Now for the new pot.

I normally wouldn’t do this at this time (it’s late October in Florida) but I’m not touching the roots at all. And it’s a ficus. 

I turned the pot around too. It looks good in there. A good choice. Now just let it grow. 

And give a thought to our fallen yaupon holly. Let’s remember him in his glory. I should have used this display at the convention. 

About adamaskwhy

Visual artist specializing in bonsai, mostly.
This entry was posted in philosophical rant, redesign and tagged , , , , , . Bookmark the permalink.

19 Responses to Saying goodbye to a favorite tree

  1. You should have bronzed that favorite tree or something to memorialize it.

  2. Hiser, Barbara says:

    This makes me very sad, but the take-away for me is the following: you are doing great with your physical problems (maybe this was the sacrificial tree to support that journey?) and this has helped assuage my guilt over several ‘good’ trees I have lost. I guess if it can happen to YOU, it can surely happen to me. But I don’t like it anyway. So glad you are (hopefully) toward the end of this unpredictable health journey!.

  3. D says:

    Save it for a forest planting. 🙂

    • Mel. says:

      Great idea..Every time I have done a forest planting,I have had a “Ghost ” tree in there..I think it makes the composition more realistic.

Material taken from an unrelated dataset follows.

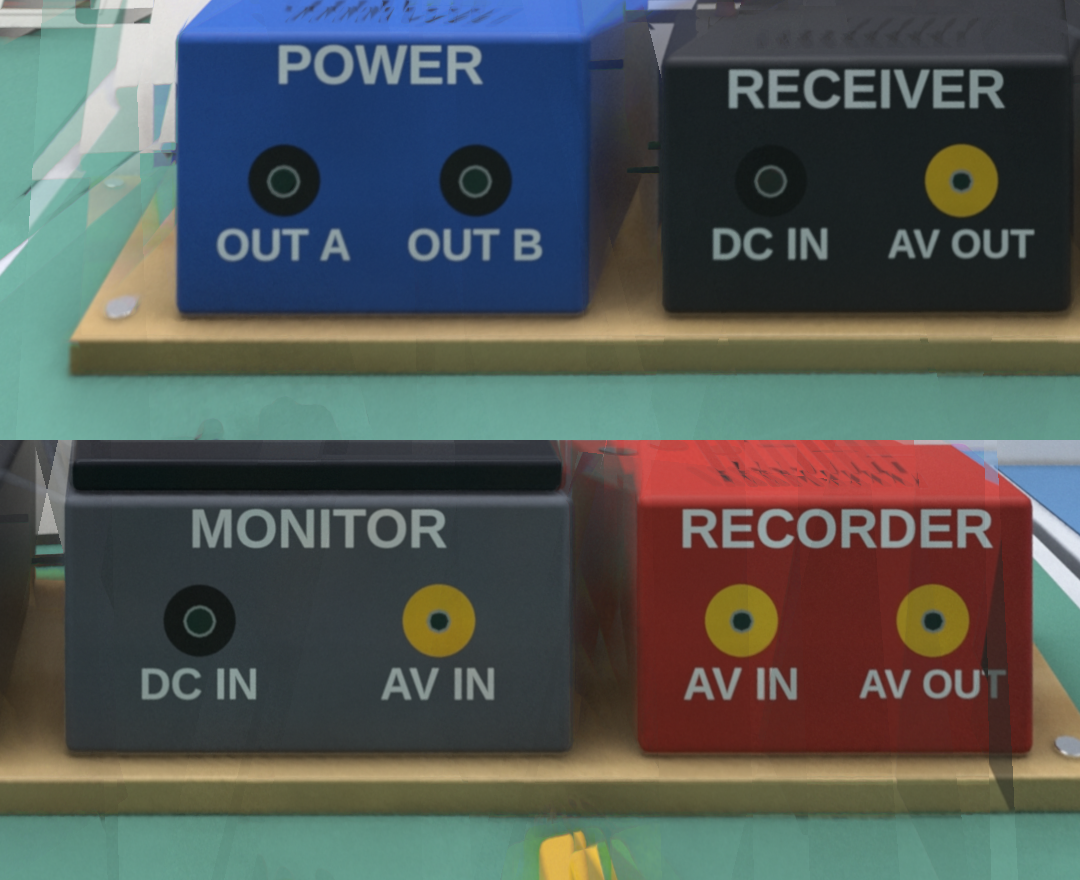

  4. Sorry for the loss of your tree bro! Do u still have the tree? If so would you be willing to send it to me? Ive been working on creating “art” with the skeletons of passed bonsai and I think I can create something cool for you to still treasure your tree even after death. Let me know!
    Erick Schmidt
    Pennsylvania

  5. reelwooly says:

    Adam, love your blog!! Quick somewhat unrelated question for you. I did a massive trunk chop on a willow leaf this past weekend that had been bugging me for awhile being too tall and straight. I’m now a little worried I maybe shouldn’t have done it this late in the year and maybe it will die? Wondering what you think. I’m in Jensen Beach, Fl (about 20 minutes east of dragon tree bonsai in palm city) so the temperatures are still pretty warm here.
    PS sorry about your Ilex

  6. Poesy Yakuza says:

    Saddened to read about your health and this farewell for your best composition is certainly apt albeit unwelcomed. I have been stalking your work for a while now, not progressing much on my part of bonsai efforts – often killing trees. Love your wit and sarcasm. Stay you and may you emerge from your challenges slightly more gnarly but beautiful.

  7. Is it possible to grow a vine over it?

  8. Laura says:

    So sorry for the loss of this beautiful tree! I think you should try to preserve the skeleton with some sort of wood treatment and repot it as an indoor display (obviously never watering it again, lol).

  9. Beautiful work you do. I lost a magnificent Acer davidii because of the California drought – how sad and guilty was I for not taking better care. Sometimes things are not meant to be and your tree could be forever immortalized as other have suggested – not so sadly for my 10ft tree!
    As to your health, I wish you the best, I know from personal experience that kind of health problem is very dehabillitating and challenging – be well.

  10. Alan Reinarz says:

    Great post! Yours are the only Linkin posts I read. Very informative.
    Al in Costa Rica

  11. Elizabeth Dickinson Jackson says:

    KEEP that tree. Surgeries soon to be over and you will be markedly improved. I have strange small intestine problems. They have never seen my problem in an adult only premature babies.